After harvesting, Cabernet Sauvignon grapes are typically sorted, destemmed and gently crushed. Fermentations occur with both indigenous and cultured yeast; the choice of yeast doesn't follow a simple New World/Old World dichotomy, but seems more a winemaking decision related to the volume of wine being made.

During maceration, most Cabernet producers "pump over" to manage the floating cap of skins, extract color and tannins and aerate the must. In Italy, however, Fausto Maculan in Veneto and Paolo di Marchi of Isole e Olena in Tuscany "punch down" the cap. Aurelio Montes in Chile and Paul Hobbs in California add a prefermentation cold maceration to the regimen. Hobbs feels the smaller color molecules are best extracted in an aqueous solution at the beginning of fermentation.

Regardless of technique, Cabernet's prolific tannins require gentle handling. "You just can't beat up Cabernet," says Alex Golitzin of Washington's Quilceda Creek. "You have to be careful not to overextract. We do almost everything by gravity."

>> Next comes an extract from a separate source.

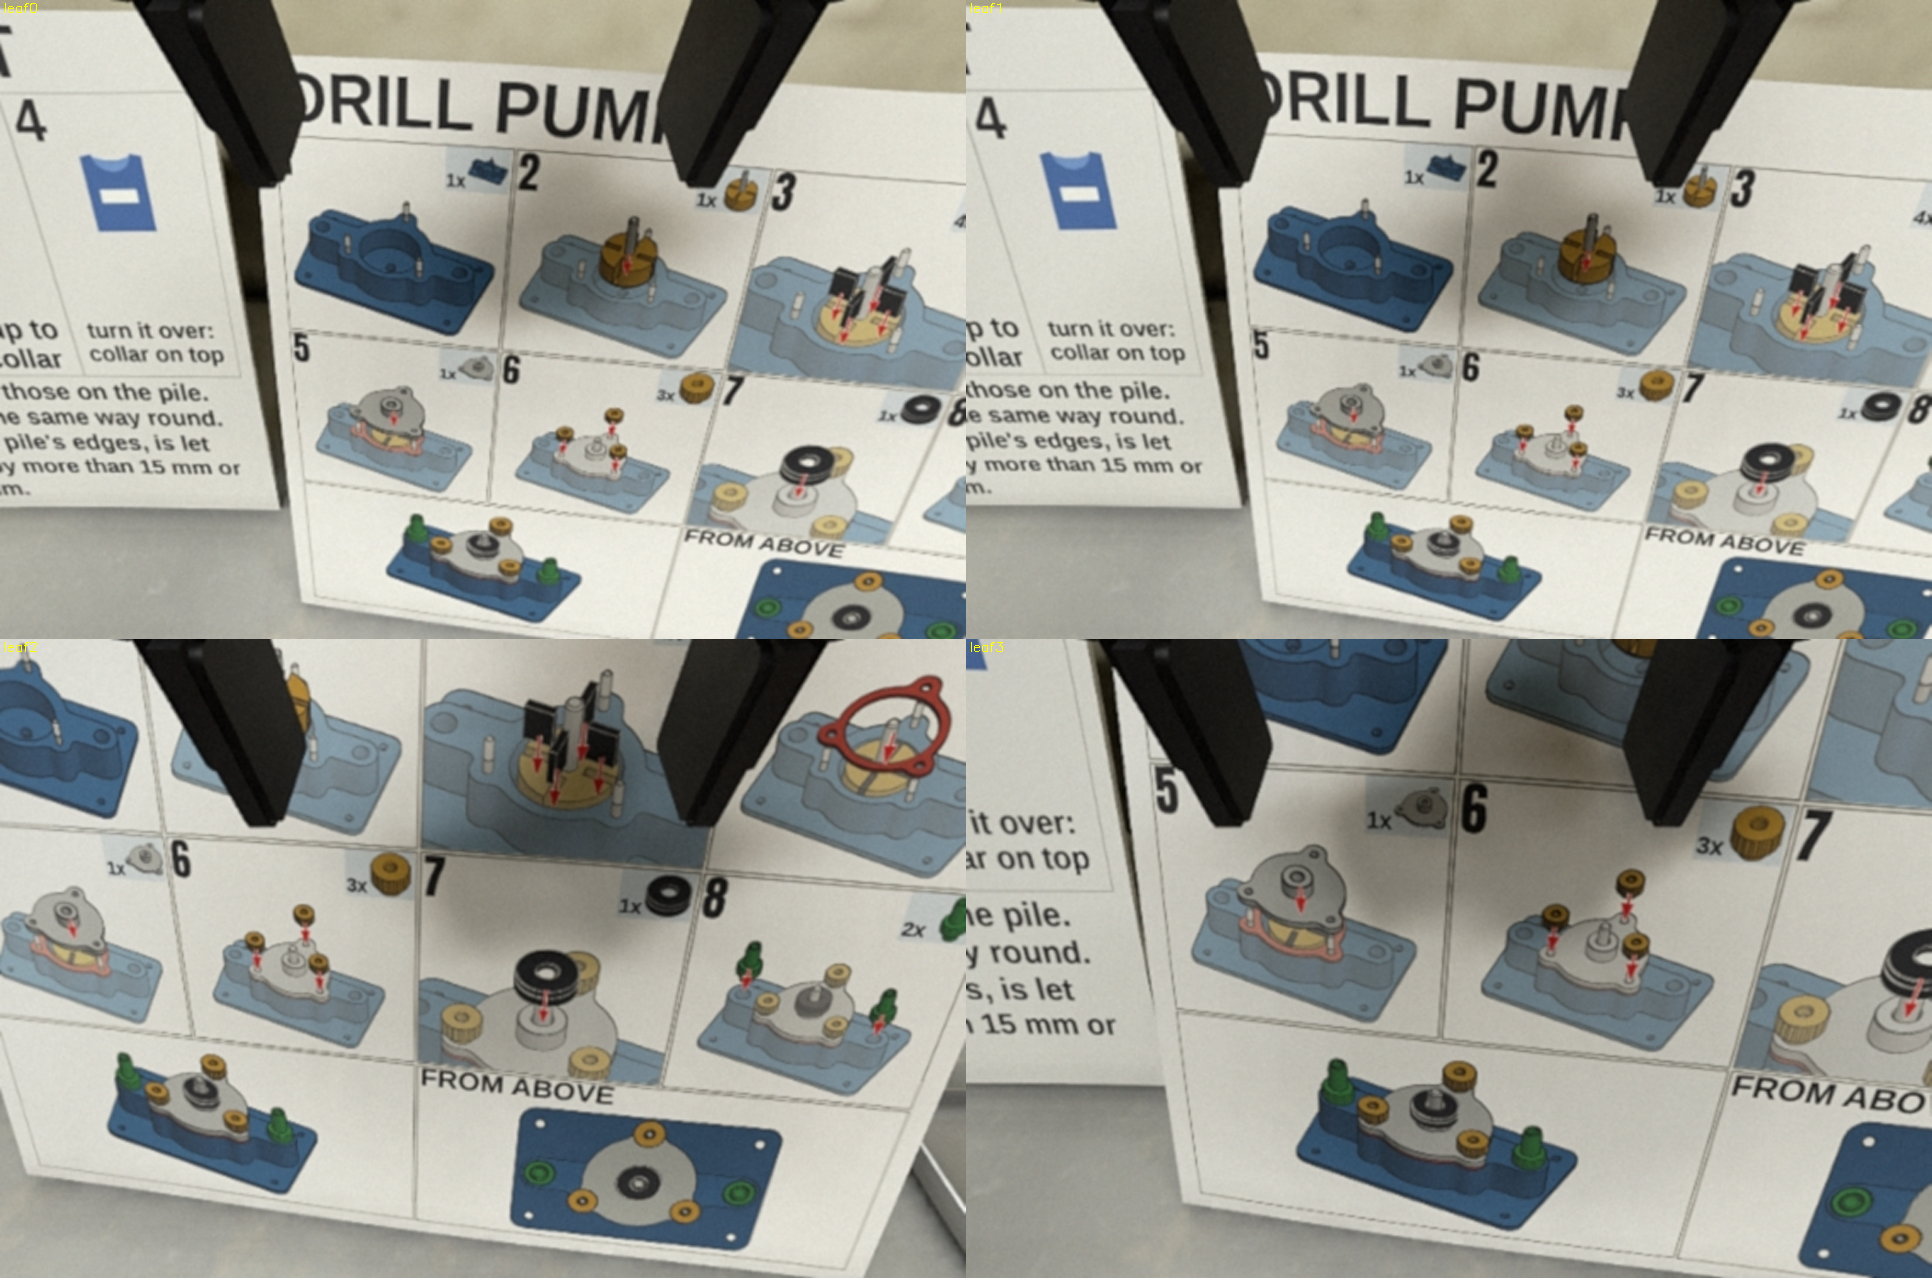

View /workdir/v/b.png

Practices differ with the malolactic, or "secondary," fermentation. Some vintners encourage the malic acid to be converted to lactic acid in tank; others prefer that to happen once the wine has been pressed and put into small barrels. This decision also seems to be largely a question of volume. The malolactic fermentation is less risky in tank or vat. Proponents of malolactic in barrel cite a better integration of oak and wine.

"For purists, if we do the malolactic fermentation in barrel there's better integration," says Philippe Melka, a Bordeaux native who began his career there and now makes wine in California. Once in barrel, top quality Cabernet Sauvignon is aged from 18 to 24 months, sometimes longer. It is often aged in new oak or a combination of new and used barrels. Because of its high tannin content, Cabernet is racked several times, commonly from five to seven times, during the maturation. This allows oxygen to react with the tannins, causing them to form larger molecules, which feel softer. (By contrast, Pinot Noir, with much less tannin, is more susceptible to oxidation. It therefore is handled more reductively, racked only twice at most during a similar period.)

Most estates blend the different grape components after maturing them separately for a year, although some prefer to make the assemblage earlier.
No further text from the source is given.